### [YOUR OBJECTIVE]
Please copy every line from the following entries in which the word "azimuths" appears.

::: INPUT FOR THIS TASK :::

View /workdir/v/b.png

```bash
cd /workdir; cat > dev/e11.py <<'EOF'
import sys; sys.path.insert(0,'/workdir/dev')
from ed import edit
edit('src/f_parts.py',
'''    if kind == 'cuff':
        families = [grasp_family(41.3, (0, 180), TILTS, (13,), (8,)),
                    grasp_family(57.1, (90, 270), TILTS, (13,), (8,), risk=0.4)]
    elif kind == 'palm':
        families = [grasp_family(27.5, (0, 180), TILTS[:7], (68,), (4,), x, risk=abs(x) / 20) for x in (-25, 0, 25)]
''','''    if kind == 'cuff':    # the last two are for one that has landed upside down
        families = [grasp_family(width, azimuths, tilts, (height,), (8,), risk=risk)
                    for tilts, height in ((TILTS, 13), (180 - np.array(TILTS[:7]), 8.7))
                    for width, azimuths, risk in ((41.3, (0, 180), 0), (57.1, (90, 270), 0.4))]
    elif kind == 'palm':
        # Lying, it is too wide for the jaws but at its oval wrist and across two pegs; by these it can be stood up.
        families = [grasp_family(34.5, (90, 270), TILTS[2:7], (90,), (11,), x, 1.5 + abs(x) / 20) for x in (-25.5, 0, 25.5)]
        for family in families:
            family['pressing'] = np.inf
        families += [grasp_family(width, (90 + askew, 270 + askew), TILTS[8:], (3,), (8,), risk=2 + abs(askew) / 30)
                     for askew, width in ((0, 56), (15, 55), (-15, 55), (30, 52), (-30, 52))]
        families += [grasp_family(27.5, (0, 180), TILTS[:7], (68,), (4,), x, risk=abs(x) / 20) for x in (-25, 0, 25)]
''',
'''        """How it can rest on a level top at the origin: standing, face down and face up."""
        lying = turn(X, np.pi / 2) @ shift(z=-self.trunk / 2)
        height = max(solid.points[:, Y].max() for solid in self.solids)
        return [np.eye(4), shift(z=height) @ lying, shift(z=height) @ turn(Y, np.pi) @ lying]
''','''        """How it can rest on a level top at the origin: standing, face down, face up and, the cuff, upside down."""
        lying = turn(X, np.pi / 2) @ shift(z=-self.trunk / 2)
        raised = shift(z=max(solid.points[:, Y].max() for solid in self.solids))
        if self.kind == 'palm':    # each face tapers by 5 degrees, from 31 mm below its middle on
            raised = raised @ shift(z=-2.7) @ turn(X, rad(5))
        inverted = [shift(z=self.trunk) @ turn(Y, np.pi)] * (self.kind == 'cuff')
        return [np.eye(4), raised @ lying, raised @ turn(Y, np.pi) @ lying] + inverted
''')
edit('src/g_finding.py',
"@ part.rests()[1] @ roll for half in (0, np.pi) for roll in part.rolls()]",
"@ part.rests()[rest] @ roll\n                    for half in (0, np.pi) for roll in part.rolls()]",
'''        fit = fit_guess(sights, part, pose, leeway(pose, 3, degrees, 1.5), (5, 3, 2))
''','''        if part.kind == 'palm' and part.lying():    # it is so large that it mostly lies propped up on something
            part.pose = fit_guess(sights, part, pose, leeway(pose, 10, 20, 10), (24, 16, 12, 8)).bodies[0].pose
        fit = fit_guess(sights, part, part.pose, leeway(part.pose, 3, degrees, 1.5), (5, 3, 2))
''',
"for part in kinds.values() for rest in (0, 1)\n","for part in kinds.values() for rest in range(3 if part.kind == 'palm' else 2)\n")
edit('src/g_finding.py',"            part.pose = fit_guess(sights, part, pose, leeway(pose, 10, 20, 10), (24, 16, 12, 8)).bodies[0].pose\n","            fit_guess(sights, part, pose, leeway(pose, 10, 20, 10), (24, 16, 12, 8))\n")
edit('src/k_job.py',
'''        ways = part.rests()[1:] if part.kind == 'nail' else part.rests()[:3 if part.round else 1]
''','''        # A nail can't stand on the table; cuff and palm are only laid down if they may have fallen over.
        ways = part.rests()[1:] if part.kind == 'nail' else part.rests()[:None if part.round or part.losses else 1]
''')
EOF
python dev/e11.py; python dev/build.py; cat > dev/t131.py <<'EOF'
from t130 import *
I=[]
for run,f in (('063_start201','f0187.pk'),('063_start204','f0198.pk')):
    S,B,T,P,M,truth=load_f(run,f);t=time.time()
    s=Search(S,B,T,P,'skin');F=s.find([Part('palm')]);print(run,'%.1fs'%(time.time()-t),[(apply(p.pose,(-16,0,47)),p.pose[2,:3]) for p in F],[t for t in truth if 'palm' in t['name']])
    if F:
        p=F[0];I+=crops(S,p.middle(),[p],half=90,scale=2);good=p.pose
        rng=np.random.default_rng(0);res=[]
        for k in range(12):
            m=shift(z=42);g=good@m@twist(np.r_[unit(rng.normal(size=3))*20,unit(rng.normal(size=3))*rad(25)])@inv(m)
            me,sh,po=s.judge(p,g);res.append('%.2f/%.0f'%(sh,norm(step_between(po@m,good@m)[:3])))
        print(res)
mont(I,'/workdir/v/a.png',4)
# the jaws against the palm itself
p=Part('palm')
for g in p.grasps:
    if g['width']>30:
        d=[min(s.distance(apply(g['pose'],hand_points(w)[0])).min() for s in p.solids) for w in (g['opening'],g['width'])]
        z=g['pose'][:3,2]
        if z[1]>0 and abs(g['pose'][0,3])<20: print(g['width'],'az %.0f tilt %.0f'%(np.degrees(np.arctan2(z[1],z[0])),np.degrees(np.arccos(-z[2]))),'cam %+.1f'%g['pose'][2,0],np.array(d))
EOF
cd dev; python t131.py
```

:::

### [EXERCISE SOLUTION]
        families = [grasp_family(width, azimuths, tilts, (height,), (8,), risk=risk)
                    for width, azimuths, risk in ((41.3, (0, 180), 0), (57.1, (90, 270), 0.4))]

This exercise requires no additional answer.